Many South Africans are worried about the available capacity at hospitals and clinics.
On 9 July, Health Minister Zweli Mkhize himself warned about the possibility of a bed shortage in the country for critically-ill COVID-19 patients occurring by early August.
The number of available ventilators in the healthcare system is another point of concern.
In severe cases, the effects of the virus impede lung function, which means patients may require assistance for breathing provided by mechanical medical ventilators.
In a presentation to Parliament on 10 April, then-acting director-general of the Health Department, Dr Anban Pillay, said there was an estimated 3,216 ventilators in the country, 2,105 of which were in the private sector.

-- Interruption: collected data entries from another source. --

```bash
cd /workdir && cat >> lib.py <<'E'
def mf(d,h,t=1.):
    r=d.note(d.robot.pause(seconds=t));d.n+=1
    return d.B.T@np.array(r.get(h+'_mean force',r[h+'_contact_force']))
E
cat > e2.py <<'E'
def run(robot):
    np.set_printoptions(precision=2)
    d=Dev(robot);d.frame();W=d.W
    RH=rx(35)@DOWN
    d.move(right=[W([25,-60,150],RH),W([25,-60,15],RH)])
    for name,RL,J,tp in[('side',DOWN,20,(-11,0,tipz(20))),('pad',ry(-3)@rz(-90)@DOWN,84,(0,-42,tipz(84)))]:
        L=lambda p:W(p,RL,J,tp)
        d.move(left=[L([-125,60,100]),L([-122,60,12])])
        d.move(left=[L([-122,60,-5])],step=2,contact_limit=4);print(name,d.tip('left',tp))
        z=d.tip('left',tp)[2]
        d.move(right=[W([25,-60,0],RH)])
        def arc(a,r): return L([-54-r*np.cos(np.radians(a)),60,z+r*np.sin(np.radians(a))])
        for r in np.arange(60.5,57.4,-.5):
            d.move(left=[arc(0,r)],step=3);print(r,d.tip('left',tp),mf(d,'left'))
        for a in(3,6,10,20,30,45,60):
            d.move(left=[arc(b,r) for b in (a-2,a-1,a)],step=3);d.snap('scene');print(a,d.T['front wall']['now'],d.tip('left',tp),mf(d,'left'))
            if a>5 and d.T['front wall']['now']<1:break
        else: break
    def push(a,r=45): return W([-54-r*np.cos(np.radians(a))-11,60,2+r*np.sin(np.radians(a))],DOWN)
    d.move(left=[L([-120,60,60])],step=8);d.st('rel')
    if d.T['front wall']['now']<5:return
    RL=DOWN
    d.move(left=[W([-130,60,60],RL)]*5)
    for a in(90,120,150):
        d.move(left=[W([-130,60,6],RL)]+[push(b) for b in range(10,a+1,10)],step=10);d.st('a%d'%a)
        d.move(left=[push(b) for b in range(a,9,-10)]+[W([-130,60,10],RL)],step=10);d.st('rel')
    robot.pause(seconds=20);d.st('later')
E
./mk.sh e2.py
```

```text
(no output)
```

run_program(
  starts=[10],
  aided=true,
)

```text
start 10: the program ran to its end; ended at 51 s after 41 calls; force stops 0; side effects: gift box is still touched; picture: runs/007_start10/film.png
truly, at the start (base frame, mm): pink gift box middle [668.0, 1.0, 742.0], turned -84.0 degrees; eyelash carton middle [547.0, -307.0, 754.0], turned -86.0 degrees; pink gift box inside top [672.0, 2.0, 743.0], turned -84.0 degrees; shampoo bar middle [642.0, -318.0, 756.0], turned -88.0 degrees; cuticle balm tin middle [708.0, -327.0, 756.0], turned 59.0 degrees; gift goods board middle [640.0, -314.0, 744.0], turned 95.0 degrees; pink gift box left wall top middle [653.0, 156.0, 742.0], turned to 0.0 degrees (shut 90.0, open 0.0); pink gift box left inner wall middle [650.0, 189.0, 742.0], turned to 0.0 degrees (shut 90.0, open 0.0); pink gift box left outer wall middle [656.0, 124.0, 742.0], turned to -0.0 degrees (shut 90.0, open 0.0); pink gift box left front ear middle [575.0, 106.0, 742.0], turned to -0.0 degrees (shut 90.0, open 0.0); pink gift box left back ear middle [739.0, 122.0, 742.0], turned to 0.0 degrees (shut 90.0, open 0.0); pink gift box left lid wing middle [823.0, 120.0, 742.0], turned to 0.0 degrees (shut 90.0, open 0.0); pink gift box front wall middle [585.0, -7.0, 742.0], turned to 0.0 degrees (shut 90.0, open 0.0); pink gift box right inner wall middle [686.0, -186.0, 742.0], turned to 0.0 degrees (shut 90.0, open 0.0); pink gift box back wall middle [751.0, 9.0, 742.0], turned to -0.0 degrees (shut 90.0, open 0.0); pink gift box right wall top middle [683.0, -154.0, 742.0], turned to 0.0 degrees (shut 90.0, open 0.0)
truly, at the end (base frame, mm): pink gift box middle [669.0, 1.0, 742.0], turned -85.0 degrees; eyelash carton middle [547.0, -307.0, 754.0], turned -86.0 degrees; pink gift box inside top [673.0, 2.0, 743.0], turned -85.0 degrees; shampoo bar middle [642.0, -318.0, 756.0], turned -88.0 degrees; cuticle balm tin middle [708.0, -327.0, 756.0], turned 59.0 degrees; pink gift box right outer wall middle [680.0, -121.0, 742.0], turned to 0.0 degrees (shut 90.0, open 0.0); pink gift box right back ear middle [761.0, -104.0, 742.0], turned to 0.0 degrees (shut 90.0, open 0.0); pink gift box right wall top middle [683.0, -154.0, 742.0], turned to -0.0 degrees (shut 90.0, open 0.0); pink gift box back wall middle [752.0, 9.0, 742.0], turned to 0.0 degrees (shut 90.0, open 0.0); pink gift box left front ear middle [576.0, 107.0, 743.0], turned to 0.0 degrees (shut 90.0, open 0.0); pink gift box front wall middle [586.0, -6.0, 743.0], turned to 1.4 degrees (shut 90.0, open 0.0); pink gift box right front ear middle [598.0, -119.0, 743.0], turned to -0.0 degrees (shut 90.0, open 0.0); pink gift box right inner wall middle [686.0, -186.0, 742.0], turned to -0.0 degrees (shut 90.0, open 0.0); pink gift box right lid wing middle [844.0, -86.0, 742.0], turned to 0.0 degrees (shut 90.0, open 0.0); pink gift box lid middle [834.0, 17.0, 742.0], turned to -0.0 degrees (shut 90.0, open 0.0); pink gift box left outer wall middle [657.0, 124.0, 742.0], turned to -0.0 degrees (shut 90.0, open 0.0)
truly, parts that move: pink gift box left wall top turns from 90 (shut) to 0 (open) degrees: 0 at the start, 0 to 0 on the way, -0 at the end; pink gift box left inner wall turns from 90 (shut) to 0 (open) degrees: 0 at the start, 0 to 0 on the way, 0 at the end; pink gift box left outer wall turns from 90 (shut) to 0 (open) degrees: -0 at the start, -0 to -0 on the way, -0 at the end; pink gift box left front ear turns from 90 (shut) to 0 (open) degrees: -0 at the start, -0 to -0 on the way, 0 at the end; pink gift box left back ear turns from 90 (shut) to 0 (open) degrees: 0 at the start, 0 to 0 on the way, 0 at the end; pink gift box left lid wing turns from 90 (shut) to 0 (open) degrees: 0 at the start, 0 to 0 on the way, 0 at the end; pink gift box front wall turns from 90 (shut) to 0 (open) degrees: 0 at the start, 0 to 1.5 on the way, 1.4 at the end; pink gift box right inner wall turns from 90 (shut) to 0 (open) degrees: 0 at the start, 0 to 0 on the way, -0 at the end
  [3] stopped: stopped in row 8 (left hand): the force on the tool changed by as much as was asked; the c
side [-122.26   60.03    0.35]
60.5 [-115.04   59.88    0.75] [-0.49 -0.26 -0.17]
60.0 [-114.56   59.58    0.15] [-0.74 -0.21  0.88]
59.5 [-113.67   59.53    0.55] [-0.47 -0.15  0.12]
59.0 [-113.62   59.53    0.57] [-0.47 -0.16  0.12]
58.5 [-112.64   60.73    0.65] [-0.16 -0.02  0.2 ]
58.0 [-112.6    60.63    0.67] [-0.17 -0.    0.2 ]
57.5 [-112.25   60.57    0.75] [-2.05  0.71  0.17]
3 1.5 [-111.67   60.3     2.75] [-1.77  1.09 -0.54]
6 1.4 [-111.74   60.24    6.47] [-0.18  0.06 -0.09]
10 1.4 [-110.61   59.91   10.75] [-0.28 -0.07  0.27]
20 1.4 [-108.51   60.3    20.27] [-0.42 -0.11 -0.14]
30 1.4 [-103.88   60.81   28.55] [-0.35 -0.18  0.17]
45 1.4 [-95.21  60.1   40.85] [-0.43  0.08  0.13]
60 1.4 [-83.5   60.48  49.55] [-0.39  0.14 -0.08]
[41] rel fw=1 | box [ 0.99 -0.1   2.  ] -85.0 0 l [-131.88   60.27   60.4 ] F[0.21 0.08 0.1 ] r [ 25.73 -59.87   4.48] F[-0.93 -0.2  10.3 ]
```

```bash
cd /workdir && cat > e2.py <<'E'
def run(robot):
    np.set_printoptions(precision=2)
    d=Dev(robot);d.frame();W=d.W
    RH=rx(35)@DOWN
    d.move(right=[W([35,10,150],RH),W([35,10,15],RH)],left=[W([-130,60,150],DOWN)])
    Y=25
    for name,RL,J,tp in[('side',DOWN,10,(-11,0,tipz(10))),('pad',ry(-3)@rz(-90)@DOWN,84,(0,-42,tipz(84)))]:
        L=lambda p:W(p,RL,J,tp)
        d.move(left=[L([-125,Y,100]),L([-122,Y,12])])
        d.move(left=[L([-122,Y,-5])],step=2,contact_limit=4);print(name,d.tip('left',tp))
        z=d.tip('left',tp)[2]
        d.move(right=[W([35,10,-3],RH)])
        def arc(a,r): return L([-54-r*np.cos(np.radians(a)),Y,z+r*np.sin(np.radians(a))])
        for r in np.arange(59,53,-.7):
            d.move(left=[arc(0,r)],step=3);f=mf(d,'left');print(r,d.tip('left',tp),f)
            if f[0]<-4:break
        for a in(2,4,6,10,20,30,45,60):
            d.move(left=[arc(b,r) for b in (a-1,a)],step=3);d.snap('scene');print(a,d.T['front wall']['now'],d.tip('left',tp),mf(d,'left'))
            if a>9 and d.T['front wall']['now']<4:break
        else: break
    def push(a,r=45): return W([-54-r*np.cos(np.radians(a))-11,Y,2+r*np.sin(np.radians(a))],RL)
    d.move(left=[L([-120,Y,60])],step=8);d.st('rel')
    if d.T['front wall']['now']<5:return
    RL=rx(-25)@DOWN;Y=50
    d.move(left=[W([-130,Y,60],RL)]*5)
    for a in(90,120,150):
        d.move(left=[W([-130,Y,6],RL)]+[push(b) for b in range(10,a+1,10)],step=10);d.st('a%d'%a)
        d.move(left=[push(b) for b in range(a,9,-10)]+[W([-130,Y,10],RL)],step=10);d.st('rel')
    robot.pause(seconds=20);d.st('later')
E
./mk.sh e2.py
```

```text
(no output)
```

The expected need at the peak of the virus in September would be for 7,000 ventilators, of which government would have to procure a further 1,223 for the public sector, while the remaining shortfall would be acquired by the private sector.
The fear over a potential shortage of these devices at healthcare facilities at present may lead some to attempt to acquire medical ventilators for their own private use.
However, one of the world’s largest manufacturers of respiratory solutions for both in-hospital and out-of-hospital use – Philips – said this solution is not as feasible as some might believe.
Sophisticated medical devices
Philips produces a wide range of ventilators and respiratory equipment, including the recently-introduced Respironics E30 ventilator, a scaled-down emergency device specifically aimed for use in settings without the required life-support systems.
A spokesperson from the company said it is important to understand that ventilators – even those made for use in the home environment – are not available as over-the-counter or non-prescription purchases.
Philips explained that even qualified healthcare personnel required additional training for using ventilators.
“Although ventilators might seem straightforward in that it helps a patient breathe by assisting the lungs to inhale and exhale air, they are sophisticated medical devices,” Philips noted.
“In addition to the medical qualification required to treat patients, physicians and clinicians receive in-depth training to use ventilators,” the company said.
It explained that as each respiratory disease or condition differs, they require clinicians to interpret patient-specific symptoms and indicators in order to prescribe the correct treatment.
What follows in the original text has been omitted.